Your ER policy on giving rides home - page 5

I'll start off with a story that is mostly rant, but does have a question at the end of it. Recently our ER treated a 30-something pt who fell at home around 8am (per her account). Arrived at the... Read More

  1. by   nivigeorge
    Quick question everyone who works at the ER. How do you help patients when the bus or taxi is not in service when the patient is discharged? Any other things you guys do other than giving a ride for the patient? What would you do if there was no waiting area for the ER?
  2. by   JKL33
    Quote from nivigeorge
    Quick question everyone who works at the ER. How do you help patients when the bus or taxi is not in service when the patient is discharged? Any other things you guys do other than giving a ride for the patient? What would you do if there was no waiting area for the ER?

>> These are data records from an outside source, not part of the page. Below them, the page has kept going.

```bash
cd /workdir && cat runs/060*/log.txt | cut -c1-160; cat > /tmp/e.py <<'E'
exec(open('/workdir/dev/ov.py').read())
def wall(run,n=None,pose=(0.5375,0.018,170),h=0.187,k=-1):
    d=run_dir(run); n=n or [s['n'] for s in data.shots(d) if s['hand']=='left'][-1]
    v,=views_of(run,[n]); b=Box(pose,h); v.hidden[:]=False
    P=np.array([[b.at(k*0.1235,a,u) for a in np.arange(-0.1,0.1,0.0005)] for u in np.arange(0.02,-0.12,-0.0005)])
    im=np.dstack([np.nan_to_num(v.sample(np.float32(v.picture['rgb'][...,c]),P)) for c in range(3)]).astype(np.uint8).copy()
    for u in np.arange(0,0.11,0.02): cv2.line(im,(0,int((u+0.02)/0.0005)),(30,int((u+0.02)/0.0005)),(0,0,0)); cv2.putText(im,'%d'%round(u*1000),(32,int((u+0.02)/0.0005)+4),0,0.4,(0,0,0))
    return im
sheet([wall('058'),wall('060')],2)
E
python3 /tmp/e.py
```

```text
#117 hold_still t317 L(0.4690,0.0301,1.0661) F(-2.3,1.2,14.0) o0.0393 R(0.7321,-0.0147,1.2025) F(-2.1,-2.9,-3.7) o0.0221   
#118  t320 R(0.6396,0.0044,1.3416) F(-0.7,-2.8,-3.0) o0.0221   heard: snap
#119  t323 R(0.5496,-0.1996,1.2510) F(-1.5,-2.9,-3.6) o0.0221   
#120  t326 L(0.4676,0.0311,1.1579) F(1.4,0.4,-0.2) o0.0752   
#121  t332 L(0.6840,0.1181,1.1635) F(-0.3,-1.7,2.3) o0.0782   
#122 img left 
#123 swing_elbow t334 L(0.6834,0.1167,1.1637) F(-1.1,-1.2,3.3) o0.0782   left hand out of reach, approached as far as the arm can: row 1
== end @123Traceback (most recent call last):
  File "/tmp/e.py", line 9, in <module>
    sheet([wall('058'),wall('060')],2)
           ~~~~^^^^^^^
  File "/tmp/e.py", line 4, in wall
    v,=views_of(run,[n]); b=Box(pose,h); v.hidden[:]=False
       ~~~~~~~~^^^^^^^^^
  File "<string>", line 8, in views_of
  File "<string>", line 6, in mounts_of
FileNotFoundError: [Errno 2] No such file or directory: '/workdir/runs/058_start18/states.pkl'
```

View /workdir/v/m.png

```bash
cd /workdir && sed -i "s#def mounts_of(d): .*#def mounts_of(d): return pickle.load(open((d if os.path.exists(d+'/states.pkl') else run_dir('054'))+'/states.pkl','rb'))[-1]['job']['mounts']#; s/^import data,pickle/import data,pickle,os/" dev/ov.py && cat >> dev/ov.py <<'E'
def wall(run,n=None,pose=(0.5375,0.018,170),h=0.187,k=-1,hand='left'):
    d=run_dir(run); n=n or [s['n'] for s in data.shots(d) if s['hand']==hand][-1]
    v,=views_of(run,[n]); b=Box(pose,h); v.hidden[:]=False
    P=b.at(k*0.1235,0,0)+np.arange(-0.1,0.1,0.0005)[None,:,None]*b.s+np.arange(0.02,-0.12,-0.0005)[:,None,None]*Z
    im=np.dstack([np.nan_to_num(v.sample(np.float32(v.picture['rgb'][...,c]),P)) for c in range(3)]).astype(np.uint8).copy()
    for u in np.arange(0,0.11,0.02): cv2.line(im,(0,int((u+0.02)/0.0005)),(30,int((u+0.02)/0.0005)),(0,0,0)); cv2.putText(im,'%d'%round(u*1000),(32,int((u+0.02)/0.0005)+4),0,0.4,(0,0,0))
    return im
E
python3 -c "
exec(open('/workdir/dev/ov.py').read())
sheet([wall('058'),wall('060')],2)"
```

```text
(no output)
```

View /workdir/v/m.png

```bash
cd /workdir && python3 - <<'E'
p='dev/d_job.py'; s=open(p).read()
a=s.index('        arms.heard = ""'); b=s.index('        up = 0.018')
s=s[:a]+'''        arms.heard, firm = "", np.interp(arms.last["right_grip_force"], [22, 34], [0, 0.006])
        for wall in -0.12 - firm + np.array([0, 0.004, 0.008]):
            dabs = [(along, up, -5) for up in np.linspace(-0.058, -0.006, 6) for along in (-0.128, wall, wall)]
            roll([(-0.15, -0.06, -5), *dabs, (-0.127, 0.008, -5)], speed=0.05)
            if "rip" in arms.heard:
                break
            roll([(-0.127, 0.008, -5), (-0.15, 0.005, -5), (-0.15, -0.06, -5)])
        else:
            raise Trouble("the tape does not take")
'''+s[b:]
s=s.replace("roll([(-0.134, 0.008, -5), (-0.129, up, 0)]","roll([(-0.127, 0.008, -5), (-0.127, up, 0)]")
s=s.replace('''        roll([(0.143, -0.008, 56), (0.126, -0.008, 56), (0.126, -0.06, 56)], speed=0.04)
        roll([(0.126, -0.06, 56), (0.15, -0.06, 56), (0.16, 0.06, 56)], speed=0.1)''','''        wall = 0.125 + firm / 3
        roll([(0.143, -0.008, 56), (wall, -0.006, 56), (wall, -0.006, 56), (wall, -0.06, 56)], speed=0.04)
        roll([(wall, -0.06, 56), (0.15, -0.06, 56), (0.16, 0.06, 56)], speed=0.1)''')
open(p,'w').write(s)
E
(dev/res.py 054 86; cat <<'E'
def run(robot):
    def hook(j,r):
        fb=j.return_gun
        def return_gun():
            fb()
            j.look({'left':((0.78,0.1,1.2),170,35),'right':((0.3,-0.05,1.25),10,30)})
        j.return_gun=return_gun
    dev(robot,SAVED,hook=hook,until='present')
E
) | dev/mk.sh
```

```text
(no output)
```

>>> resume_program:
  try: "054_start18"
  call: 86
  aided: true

    Curious how the waiting area fits into this - discharged patients can't loiter in the waiting area anyway.
    Last edit by JKL33 on Feb 27
  3. by   nivigeorge
    Is that rule that they aren't allowed to wait in that area until they have a ride? I'm not sure about that exactly. So what would you do with patients who say they don't have a ride at 2 in the morning when there is no service available to take them home? A local hospital near me is having this problem. They are just discharging the patient and letting them stay there until they can find a ride for them in the morning. But since they are still at the hospital wouldn't it be the staff's responsibility to look after the discharged patient? Very interested on this topic.
  4. by   JKL33
    Quote from nivigeorge
    Is that rule that they aren't allowed to wait in that area until they have a ride? I'm not sure about that exactly. So what would you do with patients who say they don't have a ride at 2 in the morning when there is no service available to take them home? A local hospital near me is having this problem. They are just discharging the patient and letting them stay there until they can find a ride for them in the morning. But since they are still at the hospital wouldn't it be the staff's responsibility to look after the discharged patient? Very interested on this topic.
    Every hospital I've known any details about has a method of using reason/being reasonable about this on an case-by-case basis. Generally speaking, one may not loiter on the premises; this is not a federal law, it is a policy of many, many businesses, not just hospitals. But the general answer to your question, is no, absolutely not - we are not responsible for "looking after" individuals who are not patients, aside from our EMTALA obligations. There are times that hospitals try to help beyond that, despite not having the obligation or the budget to do so on a large scale.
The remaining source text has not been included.